What happens when you compare a standard artificial intelligence search against a multi-step research agent? A look at how both systems analyze the services of DEJAN AI reveals some fascinating differences.

Google's standard AI Mode acts as a single-pass search engine. It quickly delivers a clear, business-friendly summary, explaining that DEJAN is a marketing agency specializing in search engine optimization, or SEO, through machine learning. It is fast, efficient, and easy to read.
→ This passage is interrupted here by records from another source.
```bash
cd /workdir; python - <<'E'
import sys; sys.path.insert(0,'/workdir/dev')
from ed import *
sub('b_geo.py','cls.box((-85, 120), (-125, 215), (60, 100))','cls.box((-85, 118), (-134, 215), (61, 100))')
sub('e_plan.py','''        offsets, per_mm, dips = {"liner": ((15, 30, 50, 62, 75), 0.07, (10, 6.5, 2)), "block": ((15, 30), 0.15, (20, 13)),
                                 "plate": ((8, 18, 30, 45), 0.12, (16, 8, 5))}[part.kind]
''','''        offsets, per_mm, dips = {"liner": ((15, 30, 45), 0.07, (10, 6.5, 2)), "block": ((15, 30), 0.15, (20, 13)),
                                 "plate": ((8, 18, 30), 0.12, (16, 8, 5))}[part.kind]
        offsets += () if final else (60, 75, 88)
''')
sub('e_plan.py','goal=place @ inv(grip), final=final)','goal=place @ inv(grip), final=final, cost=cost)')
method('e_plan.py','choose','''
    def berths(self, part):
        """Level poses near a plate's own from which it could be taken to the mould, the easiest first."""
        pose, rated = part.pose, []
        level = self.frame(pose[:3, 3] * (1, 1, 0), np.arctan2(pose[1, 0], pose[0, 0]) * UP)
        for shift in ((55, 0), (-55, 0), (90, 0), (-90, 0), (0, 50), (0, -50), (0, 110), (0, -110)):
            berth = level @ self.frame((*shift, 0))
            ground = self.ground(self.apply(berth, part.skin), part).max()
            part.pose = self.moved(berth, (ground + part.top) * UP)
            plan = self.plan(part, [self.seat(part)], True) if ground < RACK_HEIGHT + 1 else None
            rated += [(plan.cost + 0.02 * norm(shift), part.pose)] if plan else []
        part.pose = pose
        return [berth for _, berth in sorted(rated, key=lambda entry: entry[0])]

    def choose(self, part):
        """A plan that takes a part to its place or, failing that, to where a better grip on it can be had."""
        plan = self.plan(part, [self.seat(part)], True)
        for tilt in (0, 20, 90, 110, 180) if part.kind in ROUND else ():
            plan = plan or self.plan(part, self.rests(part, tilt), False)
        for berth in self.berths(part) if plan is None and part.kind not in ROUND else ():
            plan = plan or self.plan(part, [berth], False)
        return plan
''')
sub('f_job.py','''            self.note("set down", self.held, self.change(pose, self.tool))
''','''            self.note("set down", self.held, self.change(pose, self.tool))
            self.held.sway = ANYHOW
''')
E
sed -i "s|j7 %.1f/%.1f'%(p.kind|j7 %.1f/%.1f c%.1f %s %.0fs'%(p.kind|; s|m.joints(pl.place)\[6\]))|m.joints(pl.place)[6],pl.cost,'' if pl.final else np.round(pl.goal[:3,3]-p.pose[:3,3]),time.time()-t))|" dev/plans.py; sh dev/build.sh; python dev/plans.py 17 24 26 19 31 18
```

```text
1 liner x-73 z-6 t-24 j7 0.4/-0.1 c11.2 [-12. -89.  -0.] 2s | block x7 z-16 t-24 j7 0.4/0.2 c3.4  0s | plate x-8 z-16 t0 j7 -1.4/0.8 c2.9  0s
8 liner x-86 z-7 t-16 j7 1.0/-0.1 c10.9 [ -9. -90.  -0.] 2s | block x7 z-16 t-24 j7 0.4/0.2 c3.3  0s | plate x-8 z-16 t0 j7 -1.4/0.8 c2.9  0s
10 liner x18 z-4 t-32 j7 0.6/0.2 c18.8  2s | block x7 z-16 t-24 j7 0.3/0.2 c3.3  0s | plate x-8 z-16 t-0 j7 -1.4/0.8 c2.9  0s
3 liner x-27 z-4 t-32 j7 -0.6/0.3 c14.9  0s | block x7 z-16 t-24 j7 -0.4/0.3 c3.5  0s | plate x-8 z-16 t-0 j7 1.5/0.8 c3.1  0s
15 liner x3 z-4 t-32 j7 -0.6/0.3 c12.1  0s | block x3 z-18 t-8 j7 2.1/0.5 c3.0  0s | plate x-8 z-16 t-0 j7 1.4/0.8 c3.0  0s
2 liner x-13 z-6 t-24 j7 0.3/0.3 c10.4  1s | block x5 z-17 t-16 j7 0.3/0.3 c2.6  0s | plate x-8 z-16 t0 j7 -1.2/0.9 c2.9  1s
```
On the other hand, a Multi-Step Research Agent uses what is called query fan-out. It generates multiple search queries, runs them, identifies knowledge gaps, and then launches follow-up searches. This iterative process digs much deeper. Instead of just listing basic services, the agent uncovers highly technical details, such as DEJAN's proprietary machine learning models, specific language architectures, and their approach of using small, dedicated models for single tasks.

This multi-step approach shines even brighter on complex technical topics, like bulk email verification. When tasked with researching this field, the agent does not just list service providers. It dives into the mechanics of how artificial intelligence is used to score risky catch-all domains, detect evolving spam traps, and secure application programming interfaces, or APIs, for real-time validation.

While standard AI search is excellent for quick, actionable summaries, iterative research agents are proving to be the superior tool for deep technical investigations.